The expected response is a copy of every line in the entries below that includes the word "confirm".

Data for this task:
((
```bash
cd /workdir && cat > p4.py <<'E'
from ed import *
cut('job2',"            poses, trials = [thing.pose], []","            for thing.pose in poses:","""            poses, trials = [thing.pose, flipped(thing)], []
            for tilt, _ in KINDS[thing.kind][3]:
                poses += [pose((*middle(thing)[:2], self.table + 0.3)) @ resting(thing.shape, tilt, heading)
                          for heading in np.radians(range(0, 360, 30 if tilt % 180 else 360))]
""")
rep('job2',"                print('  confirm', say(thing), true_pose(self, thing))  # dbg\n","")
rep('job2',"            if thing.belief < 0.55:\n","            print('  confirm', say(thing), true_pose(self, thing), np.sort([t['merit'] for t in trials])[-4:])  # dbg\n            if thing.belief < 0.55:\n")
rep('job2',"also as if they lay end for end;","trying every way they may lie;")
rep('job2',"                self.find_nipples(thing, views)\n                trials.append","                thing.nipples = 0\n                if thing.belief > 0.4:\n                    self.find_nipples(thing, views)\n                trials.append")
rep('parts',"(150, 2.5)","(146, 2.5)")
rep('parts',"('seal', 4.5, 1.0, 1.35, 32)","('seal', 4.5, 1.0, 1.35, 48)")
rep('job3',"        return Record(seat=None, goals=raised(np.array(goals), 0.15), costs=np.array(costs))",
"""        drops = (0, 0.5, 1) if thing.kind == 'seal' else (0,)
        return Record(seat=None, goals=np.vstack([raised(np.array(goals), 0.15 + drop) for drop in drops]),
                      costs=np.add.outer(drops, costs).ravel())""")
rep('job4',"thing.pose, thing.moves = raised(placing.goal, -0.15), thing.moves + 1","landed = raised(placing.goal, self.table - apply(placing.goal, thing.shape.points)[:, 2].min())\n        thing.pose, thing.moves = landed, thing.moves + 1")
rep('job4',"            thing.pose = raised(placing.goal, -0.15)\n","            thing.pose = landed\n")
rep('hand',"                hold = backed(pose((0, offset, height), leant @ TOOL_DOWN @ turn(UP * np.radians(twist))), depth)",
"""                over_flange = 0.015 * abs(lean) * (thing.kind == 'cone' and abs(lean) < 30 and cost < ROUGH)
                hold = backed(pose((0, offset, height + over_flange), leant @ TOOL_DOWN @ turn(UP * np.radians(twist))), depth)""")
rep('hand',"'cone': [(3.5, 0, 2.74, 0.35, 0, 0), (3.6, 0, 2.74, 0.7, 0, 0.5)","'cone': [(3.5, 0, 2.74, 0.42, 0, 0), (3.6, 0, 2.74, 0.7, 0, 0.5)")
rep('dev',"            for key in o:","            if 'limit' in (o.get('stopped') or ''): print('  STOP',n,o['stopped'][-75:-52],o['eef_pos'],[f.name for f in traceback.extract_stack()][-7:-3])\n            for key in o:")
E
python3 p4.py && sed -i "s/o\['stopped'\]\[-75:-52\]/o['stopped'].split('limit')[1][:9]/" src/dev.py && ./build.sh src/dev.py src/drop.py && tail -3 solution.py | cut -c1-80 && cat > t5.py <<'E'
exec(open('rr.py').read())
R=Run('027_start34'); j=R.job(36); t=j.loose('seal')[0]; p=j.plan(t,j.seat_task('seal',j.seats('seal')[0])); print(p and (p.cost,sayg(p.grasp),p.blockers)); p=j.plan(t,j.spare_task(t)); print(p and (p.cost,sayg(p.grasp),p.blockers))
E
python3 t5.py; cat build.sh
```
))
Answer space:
rep('job2',"                print('  confirm', say(thing), true_pose(self, thing))  # dbg\n","")
rep('job2',"            if thing.belief < 0.55:\n","            print('  confirm', say(thing), true_pose(self, thing), np.sort([t['merit'] for t in trials])[-4:])  # dbg\n            if thing.belief < 0.55:\n")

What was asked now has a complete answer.